Abstract
Objective: The purpose of the study was to describe the characteristics of patients who fall in the inpatient traumatic brain injury (TBI) rehabilitation setting.
Setting: Specialized inpatient TBI rehabilitation unit.
Participants: Fifty-four patients with history of falls and 55 nonequivalent patients without history of falls.
Design: Retrospective nonequivalent case-control study.
Main Measures: The Functional Independence Measure, Glasgow Coma Scale, Westmead Post-traumatic Amnesia Scale, demographic and functional characteristics, and behavior and medication variables.

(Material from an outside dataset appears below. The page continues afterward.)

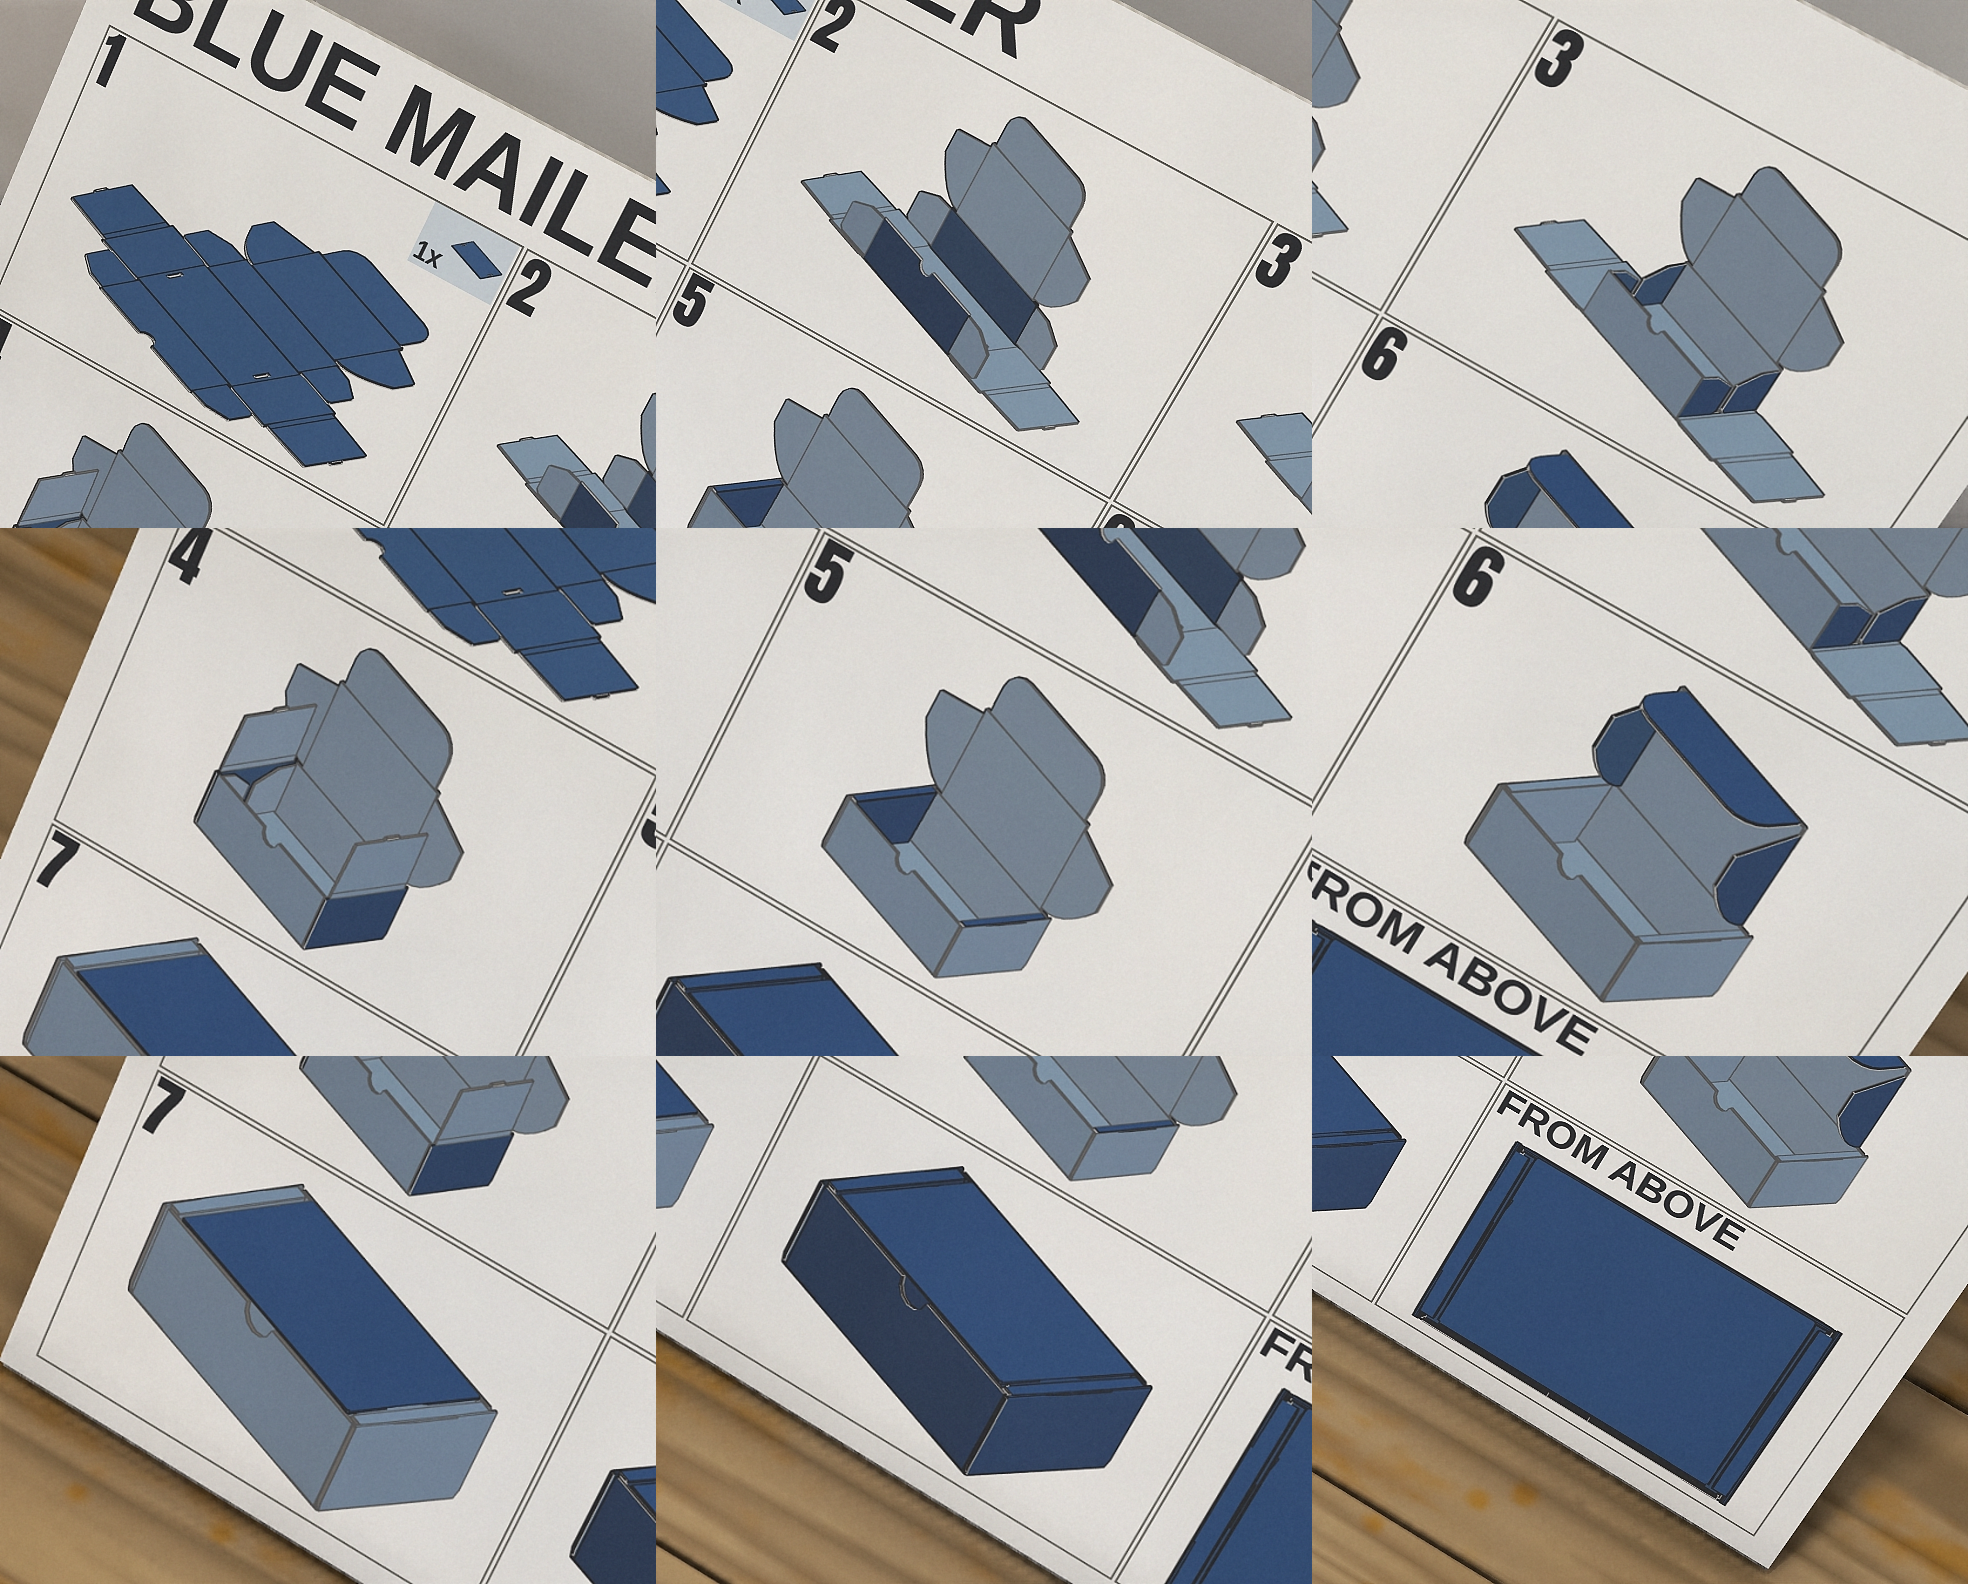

Results: No significant difference between patients with and without history of falls for age, sex, medication class or total number of medications administered on admission, and median admission Westmead Post-traumatic Amnesia Scale score was observed. Patients with history of falls had a significantly longer duration of post-traumatic amnesia, rehabilitation length of stay, and lower mean total admission Functional Independence Measure score and median Glasgow Coma Scale score at the time of injury. Patients with history of falls were more than 10 times more likely than patients without history of falls to require assistance on admission for activities of daily living, transfers, and continence/toileting. Neurobehaviors including noncompliance and anosognosia were significantly associated with patients with history of falls.
Conclusions: A patient in the rehabilitation setting with a more severe TBI characterized by multisystem impairments is at an increased risk of falling, whereas some traditional fall risk factors were not associated with patients who fall. Rehabilitation settings should consider cohort-specific fall risk profiling. The Ontario STRATIFY Falls Risk Screening Tool is perhaps not the best tool to screen for falls in this inpatient population.